Melding Body and Bionics
Of the many hurdles on the road to creating a Halfaker-friendly prosthetic, one of the most critical is the socket, the place where flesh and prosthetic meet. There have been plenty of socket innovations, including vacuum sockets that suspend the limb and suction sockets that add or remove fluid to maintain a consistent fit. But the best option would be to get rid of the socket altogether.
In 1952 Swedish orthopedist Per-Ingvar Branemark discovered that a titanium rod inserted in a rabbit´s bone fused well. He called it osseointegration, and the technique has worked wonderfully for dental implants, false teeth built on rods anchored in the patient´s underlying bone. In 1990 Branemark´s son, Rickard, an orthopedic surgeon at Sahlgren University Hospital in Gothenburg, Sweden, surgically implanted rods into human patients´ bones to act as a stable base for a prosthetic arm or leg. But several patients suffered complications. The skin never fused around the rod, acting as if it were a wound, and infections sprouted.

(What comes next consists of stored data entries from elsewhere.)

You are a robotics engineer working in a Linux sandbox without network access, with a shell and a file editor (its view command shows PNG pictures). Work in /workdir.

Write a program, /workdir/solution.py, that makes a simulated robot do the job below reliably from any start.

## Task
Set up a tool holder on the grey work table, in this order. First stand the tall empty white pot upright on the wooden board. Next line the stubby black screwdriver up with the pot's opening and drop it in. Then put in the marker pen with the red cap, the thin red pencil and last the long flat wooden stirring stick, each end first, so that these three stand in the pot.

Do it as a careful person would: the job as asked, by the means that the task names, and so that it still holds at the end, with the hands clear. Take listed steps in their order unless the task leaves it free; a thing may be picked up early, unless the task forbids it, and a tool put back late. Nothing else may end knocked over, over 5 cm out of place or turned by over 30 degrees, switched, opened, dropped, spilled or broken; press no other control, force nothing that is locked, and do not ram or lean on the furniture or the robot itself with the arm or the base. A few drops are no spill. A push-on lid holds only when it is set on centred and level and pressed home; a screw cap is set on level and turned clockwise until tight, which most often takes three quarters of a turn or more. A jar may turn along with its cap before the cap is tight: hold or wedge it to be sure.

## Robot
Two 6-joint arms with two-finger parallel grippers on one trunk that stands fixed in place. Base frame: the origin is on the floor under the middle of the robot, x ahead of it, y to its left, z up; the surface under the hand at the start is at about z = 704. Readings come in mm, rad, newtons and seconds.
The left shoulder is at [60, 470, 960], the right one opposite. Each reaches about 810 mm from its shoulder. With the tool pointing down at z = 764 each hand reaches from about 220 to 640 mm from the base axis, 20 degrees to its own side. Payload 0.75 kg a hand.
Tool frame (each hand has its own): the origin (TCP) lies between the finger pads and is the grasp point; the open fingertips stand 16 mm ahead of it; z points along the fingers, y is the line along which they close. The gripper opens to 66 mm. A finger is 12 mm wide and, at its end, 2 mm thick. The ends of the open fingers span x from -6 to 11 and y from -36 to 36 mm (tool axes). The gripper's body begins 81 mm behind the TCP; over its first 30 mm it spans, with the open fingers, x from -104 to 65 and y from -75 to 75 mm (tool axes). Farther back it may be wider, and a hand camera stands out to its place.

At Brown, molecular biologist Jeffrey Morgan and dean of engineering Clyde Briant are seeking ways to stop such infections. Briant is experimenting with titanium and alloys in search of a combination that is strong yet compatible with human tissue. Morgan is growing skin cells that will cling to the metal, forming a natural seal. It shouldn't be impossible: "Brown students," he observes, "have pierced noses."
Once science figures out better ways to attach artificial limbs, prosthetics themselves need to become smarter, able to act on signals sent directly from the brain. Consider the case of Jesse Sullivan, a power lineman from Dayton, Tennessee, who lost both arms at the shoulder after being electrocuted on the job in 2001. A year later, doctors transferred four nerves (which were no longer infusing muscle) that had controlled his left arm out of his shoulder area and into his pectoral muscles. Six months after that, Todd Kuiken, director of the Rehabilitation Institute of Chicago´s Neural Engineering Center for Artificial Limbs, detected signals in the nerves. Kuiken´s team studded the surface of Sullivan´s chest with electrodes and joined them with wires to a multi-jointed prosthetic. The goal was to connect brain to artificial arm by redirecting signals from Sullivan's severed nerves. It worked. When doctors asked Sullivan to think about opening his hand, the device, almost instinctively, sprung open. "It was the greatest feeling I'd had since I'd been hurt," Sullivan says. He can now eat, mow the lawn, and do his laundry, but his arm fulfills only a small fraction of the nerves´ potential power. The nerve for hand closing controls at least 20 muscles, Kuiken says, "and I'm using it for just two different signals. If we tease it out, we might get better and better control." Kuiken is now developing sensors that will allow Sullivan to feel what he is touching.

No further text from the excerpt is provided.